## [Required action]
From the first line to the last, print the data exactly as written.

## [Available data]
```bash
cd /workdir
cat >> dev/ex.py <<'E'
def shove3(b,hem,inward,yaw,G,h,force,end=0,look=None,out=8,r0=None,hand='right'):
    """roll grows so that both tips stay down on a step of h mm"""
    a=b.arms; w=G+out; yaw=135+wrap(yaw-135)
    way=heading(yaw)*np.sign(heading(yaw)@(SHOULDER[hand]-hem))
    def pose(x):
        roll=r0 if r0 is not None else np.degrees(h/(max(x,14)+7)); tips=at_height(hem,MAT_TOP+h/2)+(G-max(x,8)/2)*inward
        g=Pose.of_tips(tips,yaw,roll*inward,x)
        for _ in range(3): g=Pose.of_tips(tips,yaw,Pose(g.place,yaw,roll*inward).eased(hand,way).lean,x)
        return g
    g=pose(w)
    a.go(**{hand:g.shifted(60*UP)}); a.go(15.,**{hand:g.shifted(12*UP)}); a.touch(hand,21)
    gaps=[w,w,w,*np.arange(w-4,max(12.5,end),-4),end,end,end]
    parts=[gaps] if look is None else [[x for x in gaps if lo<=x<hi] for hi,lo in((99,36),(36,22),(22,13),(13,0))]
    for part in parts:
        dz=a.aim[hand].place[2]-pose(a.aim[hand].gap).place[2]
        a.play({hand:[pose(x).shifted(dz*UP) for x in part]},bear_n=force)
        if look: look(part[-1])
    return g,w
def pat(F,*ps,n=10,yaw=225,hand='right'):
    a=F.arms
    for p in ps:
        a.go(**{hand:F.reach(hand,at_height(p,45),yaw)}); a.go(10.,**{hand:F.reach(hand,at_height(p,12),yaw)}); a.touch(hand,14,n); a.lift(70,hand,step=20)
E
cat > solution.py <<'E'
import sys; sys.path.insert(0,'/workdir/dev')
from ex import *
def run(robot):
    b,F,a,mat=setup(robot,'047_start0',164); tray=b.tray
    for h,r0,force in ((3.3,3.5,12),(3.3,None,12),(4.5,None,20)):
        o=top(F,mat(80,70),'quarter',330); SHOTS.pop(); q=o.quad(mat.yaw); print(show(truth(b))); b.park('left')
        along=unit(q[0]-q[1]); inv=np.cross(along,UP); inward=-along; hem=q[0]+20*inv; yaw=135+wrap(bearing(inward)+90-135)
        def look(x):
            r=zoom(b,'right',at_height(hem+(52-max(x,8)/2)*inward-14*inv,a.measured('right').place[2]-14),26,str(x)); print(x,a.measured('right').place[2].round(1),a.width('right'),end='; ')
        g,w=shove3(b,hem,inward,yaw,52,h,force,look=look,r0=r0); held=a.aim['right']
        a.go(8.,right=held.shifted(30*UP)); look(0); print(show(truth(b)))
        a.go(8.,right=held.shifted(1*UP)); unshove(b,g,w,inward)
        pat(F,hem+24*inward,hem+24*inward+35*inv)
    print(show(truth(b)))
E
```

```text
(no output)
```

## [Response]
```bash
cd /workdir
cat >> dev/ex.py <<'E'
def shove3(b,hem,inward,yaw,G,h,force,end=0,look=None,out=8,r0=None,hand='right'):
    """roll grows so that both tips stay down on a step of h mm"""
    a=b.arms; w=G+out; yaw=135+wrap(yaw-135)
    way=heading(yaw)*np.sign(heading(yaw)@(SHOULDER[hand]-hem))
    def pose(x):
        roll=r0 if r0 is not None else np.degrees(h/(max(x,14)+7)); tips=at_height(hem,MAT_TOP+h/2)+(G-max(x,8)/2)*inward
        g=Pose.of_tips(tips,yaw,roll*inward,x)
        for _ in range(3): g=Pose.of_tips(tips,yaw,Pose(g.place,yaw,roll*inward).eased(hand,way).lean,x)
        return g
    g=pose(w)
    a.go(**{hand:g.shifted(60*UP)}); a.go(15.,**{hand:g.shifted(12*UP)}); a.touch(hand,21)
    gaps=[w,w,w,*np.arange(w-4,max(12.5,end),-4),end,end,end]
    parts=[gaps] if look is None else [[x for x in gaps if lo<=x<hi] for hi,lo in((99,36),(36,22),(22,13),(13,0))]
    for part in parts:
        dz=a.aim[hand].place[2]-pose(a.aim[hand].gap).place[2]
        a.play({hand:[pose(x).shifted(dz*UP) for x in part]},bear_n=force)
        if look: look(part[-1])
    return g,w
def pat(F,*ps,n=10,yaw=225,hand='right'):
    a=F.arms
    for p in ps:
        a.go(**{hand:F.reach(hand,at_height(p,45),yaw)}); a.go(10.,**{hand:F.reach(hand,at_height(p,12),yaw)}); a.touch(hand,14,n); a.lift(70,hand,step=20)
E
cat > solution.py <<'E'
import sys; sys.path.insert(0,'/workdir/dev')
from ex import *
def run(robot):
    b,F,a,mat=setup(robot,'047_start0',164); tray=b.tray
    for h,r0,force in ((3.3,3.5,12),(3.3,None,12),(4.5,None,20)):
        o=top(F,mat(80,70),'quarter',330); SHOTS.pop(); q=o.quad(mat.yaw); print(show(truth(b))); b.park('left')
        along=unit(q[0]-q[1]); inv=np.cross(along,UP); inward=-along; hem=q[0]+20*inv; yaw=135+wrap(bearing(inward)+90-135)
        def look(x):
            r=zoom(b,'right',at_height(hem+(52-max(x,8)/2)*inward-14*inv,a.measured('right').place[2]-14),26,str(x)); print(x,a.measured('right').place[2].round(1),a.width('right'),end='; ')
        g,w=shove3(b,hem,inward,yaw,52,h,force,look=look,r0=r0); held=a.aim['right']
        a.go(8.,right=held.shifted(30*UP)); look(0); print(show(truth(b)))
        a.go(8.,right=held.shifted(1*UP)); unshove(b,g,w,inward)
        pat(F,hem+24*inward,hem+24*inward+35*inv)
    print(show(truth(b)))
E
```

```text
(no output)
```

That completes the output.